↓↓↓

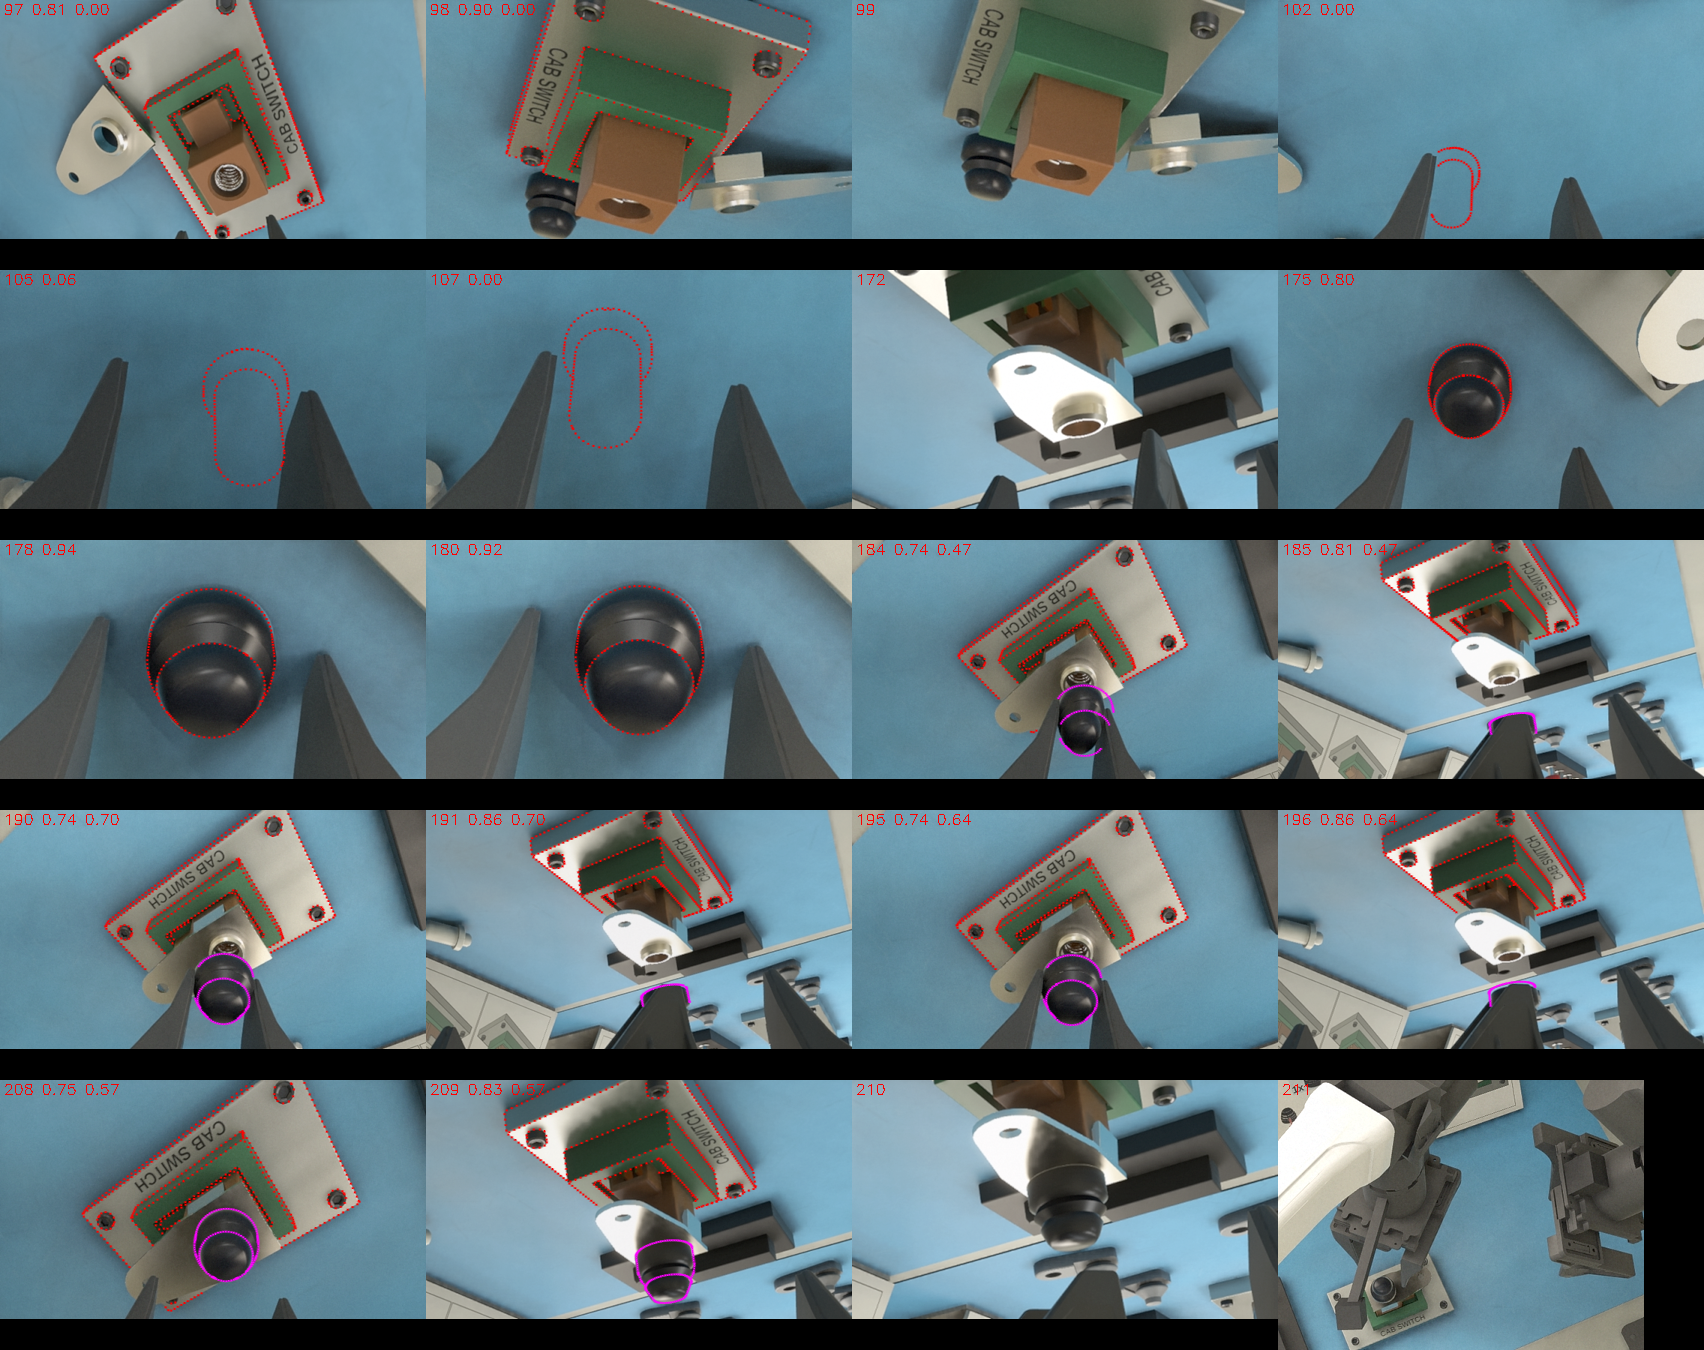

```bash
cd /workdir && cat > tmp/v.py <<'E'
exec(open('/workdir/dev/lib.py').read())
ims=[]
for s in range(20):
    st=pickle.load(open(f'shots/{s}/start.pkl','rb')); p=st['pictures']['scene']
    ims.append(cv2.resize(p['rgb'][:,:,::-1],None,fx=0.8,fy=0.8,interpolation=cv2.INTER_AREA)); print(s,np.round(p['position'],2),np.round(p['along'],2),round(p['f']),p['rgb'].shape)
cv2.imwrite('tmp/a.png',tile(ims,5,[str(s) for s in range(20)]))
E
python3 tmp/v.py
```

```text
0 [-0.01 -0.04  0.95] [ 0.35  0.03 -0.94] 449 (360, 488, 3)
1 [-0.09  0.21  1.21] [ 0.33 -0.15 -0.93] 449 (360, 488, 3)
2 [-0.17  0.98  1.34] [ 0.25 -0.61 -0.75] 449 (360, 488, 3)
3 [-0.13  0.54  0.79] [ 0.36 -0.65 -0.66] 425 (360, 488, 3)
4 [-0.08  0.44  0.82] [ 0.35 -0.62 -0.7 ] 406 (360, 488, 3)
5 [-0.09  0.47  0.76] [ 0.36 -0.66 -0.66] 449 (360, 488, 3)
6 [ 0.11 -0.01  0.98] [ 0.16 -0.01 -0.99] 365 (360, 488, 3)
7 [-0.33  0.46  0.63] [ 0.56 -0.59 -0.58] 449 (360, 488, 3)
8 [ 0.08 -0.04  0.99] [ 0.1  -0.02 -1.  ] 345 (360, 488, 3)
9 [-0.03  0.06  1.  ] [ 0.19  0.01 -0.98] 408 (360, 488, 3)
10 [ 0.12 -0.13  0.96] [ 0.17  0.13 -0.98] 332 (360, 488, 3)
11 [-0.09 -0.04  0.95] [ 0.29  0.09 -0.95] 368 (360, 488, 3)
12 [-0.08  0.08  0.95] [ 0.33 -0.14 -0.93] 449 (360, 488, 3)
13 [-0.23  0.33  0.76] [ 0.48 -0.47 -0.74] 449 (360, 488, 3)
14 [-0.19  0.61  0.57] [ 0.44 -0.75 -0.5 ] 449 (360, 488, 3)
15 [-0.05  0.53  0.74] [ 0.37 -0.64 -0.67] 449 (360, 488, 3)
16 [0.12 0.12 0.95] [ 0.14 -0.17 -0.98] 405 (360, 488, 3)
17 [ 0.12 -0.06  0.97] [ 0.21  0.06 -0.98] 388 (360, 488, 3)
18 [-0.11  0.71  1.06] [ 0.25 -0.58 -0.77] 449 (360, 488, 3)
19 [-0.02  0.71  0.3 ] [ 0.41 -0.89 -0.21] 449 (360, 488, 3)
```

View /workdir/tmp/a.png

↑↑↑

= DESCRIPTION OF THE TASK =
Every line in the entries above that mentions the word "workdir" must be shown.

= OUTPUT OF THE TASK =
cd /workdir && cat > tmp/v.py <<'E'
exec(open('/workdir/dev/lib.py').read())
View /workdir/tmp/a.png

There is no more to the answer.